Outlay for capital expenditure has been increased by 35.4 per cent

Outlay for capital expenditure has been increased by 35.4 per cent

Outlay for capital expenditure has been increased by 35.4 per cent

The Covid-19 pandemic has had a huge impact on India’s economy over the last two years. While the economy has been on the mend since June last year, uncertainties around the pandemic still remain, as was seen in the recent surge in cases fuelled by a new variant of the coronavirus. In this backdrop, the government is hoping that a sharp increase in capital expenditure on building new roads, train sets and affordable housing among other things will give a leg up to the economy, create lakhs of jobs and boost consumption.

“This Budget continues to provide impetus for growth. It lays a parallel track of (1) a blueprint for the Amrit Kaal, which is futuristic and inclusive. This will directly benefit our youth, women, farmers, the scheduled castes and the scheduled tribes. And (2) big public investment for modern infrastructure, readying for India at 100,” said Nirmala Sitharaman in her Budget speech.

The outlay for capital expenditure has been increased by 35.4 per cent to Rs 7.50 lakh crore in 2022-23, from Rs 5.54 lakh crore in the current financial year ending March 2022. The outlay next year will be 2.9 per cent of the GDP.

With this investment taken together with the provision made for creation of capital assets through grants-in-aid to states, the effective capital expenditure of the central government is estimated at Rs 10.68 lakh crore next year, which will be about 4.1 per cent of GDP.

In the previous Budget, the government had projected total expenditure of Rs 34.83 lakh crore, which has since been revised to Rs 37.70 lakh crore. In 2022-23, the government has estimated total expenditure of Rs 39.45 lakh crore.

With a focus on growth, fiscal consolidation is going to be gradual; the government estimates fiscal deficit at 6.4 per cent of GDP next year, compared with 6.8 per cent it had estimated for the current year, which has now been revised to 6.9 per cent.

“The 2022-23 Budget finely balanced fiscal retreat with supporting economic recovery,” said Abheek Barua, chief economist at HDFC Bank.

“The Budget focused on a familiar strategy of driving capital expenditure to drive growth, with the intention of crowding in private investment through higher public spending,” he said.

The government is laying huge emphasis on the PM GatiShakti National Master Plan, which focuses on what Sitharaman called seven engines – roads, railways, airports, ports, mass transport and logistics infrastructure.

So, the national highways network is to be expanded by 25,000 kilometers in 2022-23. In the Indian Railways, 400 new generation Vande Bharat passenger trains are to be manufactured over the next three years.

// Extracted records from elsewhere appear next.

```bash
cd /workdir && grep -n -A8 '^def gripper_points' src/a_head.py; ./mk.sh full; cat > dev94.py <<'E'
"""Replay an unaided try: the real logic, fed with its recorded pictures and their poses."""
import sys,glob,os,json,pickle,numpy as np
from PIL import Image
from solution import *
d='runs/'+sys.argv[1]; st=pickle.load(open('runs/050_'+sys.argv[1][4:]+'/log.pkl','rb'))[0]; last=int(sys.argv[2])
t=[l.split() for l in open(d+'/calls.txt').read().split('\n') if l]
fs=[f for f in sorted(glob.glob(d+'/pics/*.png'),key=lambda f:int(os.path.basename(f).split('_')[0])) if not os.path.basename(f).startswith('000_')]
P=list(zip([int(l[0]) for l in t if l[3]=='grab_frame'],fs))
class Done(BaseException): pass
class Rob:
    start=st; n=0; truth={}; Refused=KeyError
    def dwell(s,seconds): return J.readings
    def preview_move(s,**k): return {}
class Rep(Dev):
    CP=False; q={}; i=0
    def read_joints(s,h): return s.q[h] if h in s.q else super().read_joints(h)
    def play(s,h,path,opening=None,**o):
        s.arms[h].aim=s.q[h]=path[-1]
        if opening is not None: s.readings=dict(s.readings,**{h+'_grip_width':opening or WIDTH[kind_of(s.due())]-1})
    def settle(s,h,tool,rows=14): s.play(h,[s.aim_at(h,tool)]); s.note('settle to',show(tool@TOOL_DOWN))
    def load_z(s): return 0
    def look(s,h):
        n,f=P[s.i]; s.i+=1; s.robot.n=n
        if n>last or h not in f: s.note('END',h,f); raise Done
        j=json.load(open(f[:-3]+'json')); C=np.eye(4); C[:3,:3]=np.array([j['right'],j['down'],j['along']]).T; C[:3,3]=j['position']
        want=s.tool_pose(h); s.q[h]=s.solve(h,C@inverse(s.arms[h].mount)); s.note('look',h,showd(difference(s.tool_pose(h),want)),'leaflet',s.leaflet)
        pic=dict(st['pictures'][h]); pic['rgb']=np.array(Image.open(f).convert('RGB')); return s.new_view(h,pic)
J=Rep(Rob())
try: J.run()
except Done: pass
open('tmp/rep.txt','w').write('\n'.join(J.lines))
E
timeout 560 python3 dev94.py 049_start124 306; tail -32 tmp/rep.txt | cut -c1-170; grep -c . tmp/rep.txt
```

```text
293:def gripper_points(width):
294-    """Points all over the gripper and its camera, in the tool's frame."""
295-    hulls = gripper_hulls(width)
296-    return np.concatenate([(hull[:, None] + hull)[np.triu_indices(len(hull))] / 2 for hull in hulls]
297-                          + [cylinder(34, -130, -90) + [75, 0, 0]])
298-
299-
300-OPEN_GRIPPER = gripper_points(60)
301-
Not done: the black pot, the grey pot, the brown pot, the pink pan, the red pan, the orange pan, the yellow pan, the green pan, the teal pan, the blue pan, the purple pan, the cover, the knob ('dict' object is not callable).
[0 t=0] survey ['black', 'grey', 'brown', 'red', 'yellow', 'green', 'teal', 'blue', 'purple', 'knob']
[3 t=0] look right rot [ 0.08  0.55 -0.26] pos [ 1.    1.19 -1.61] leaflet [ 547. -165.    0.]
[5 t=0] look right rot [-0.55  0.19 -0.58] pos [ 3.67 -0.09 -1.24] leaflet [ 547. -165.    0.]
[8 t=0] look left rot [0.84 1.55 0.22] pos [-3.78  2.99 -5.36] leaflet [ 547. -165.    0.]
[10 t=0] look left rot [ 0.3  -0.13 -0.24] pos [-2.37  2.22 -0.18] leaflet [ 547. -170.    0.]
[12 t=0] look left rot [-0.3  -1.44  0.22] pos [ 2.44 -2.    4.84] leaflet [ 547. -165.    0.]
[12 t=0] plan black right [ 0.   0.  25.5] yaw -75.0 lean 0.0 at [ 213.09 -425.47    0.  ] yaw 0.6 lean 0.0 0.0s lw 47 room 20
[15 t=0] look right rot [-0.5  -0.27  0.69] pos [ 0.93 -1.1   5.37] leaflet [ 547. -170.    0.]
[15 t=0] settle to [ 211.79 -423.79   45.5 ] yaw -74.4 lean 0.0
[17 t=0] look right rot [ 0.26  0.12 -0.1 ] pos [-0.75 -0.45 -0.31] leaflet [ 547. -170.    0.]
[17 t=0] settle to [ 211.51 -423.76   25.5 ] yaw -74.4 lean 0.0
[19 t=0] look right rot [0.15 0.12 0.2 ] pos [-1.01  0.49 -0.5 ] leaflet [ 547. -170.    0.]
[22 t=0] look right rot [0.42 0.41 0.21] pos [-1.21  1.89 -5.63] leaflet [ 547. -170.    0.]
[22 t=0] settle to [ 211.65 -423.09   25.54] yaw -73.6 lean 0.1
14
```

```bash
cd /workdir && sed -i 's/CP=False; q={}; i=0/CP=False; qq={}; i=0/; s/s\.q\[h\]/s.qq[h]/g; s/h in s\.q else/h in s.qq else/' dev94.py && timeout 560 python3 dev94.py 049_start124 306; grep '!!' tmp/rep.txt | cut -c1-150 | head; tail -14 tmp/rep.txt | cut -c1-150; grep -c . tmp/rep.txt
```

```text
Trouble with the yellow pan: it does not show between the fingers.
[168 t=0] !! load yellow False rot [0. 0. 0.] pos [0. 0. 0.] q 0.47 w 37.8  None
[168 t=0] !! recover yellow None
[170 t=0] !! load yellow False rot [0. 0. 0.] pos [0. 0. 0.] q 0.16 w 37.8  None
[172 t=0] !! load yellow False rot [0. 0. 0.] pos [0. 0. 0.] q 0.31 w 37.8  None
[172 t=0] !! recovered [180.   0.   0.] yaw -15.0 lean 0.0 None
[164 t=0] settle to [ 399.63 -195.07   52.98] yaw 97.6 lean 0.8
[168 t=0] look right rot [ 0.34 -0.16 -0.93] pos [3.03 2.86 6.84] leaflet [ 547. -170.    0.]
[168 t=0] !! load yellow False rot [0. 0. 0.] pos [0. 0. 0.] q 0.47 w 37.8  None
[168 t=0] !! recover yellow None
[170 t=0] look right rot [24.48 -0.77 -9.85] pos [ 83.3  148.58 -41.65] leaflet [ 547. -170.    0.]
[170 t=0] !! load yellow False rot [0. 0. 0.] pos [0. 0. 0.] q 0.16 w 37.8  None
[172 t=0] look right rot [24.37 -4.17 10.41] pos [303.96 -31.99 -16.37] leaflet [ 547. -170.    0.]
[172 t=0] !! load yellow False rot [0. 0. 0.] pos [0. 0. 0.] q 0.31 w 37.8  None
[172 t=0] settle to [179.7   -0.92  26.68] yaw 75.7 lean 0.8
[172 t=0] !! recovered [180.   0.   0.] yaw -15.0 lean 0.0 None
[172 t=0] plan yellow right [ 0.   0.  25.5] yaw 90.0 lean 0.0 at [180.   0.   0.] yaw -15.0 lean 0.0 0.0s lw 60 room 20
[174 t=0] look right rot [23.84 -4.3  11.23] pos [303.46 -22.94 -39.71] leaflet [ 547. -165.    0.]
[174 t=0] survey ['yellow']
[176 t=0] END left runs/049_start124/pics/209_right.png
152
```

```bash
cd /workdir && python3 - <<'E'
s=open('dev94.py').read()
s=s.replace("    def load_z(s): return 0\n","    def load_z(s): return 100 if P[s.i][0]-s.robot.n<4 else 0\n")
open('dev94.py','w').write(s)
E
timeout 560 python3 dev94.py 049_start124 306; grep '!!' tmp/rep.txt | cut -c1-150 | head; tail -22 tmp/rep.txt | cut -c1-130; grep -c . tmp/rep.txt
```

Separately, 100 cargo terminals for multi-modal logistics facilities will be developed in the next three years. Furthermore, multi-modal connectivity between mass urban transport and railway stations will be facilitated on priority. The Budget has also envisaged a National Ropeways Development Programme in hilly areas under a public private partnership mode and contracts for 8 ropeway projects are to be awarded next year.

Arun Singh, global chief economist at Dun and Bradstreet, feels focusing on much needed physical and digital infrastructure will have a multiplier impact on the economy.

“Successful execution of various announcements under PM GatiShakti has potential to kick start economic recovery and provide sustainable growth, also create impactful infrastructure,” said Singh.

Elsewhere, the government will also take up the Ken-Betwa river linking project, which is estimated to cost Rs 44,605 crore. Allocations of Rs 4,300 crore this year and Rs 1,400 crore the next year have been made.

The government has also earmarked Rs 60,000 crore to provide tap water to 3.8 crore households in 2022-23. Next year, 80 lakh houses are also envisaged to be completed for the identified eligible beneficiaries of PM Awas Yojana, for which Rs 48,000 crore has been allocated.

Under the Bharatnet programme, the government will also award contracts for laying optical fiber in all villages, which is expected to be completed by 2025.

To facilitate domestic manufacturing for the ambitious goal of 280 GW of installed solar capacity by 2030, the Budget has also made an additional allocation of Rs 19,500 crore for production linked incentive for manufacturing of solar PV modules.

“The Budget seems to be focused on high impact areas and accelerating the capital expenditure cycle,” said Sandeep Upadhyay, MD – infrastructure advisory, Centrum Capital.

“It is pertinent to note the reference towards investments into capacity building initiatives within the infrastructure sector for much needed skill upgradation pertaining to project appraisal, planning, design and project management including technical and knowledge assistance coming from multilateral funding agencies. This certainly suggests reorientation of focus towards much needed planning, monitoring and supervision of the massive investments being planned and not just splurging towards unleashing the capital expeniture cycle,” he said.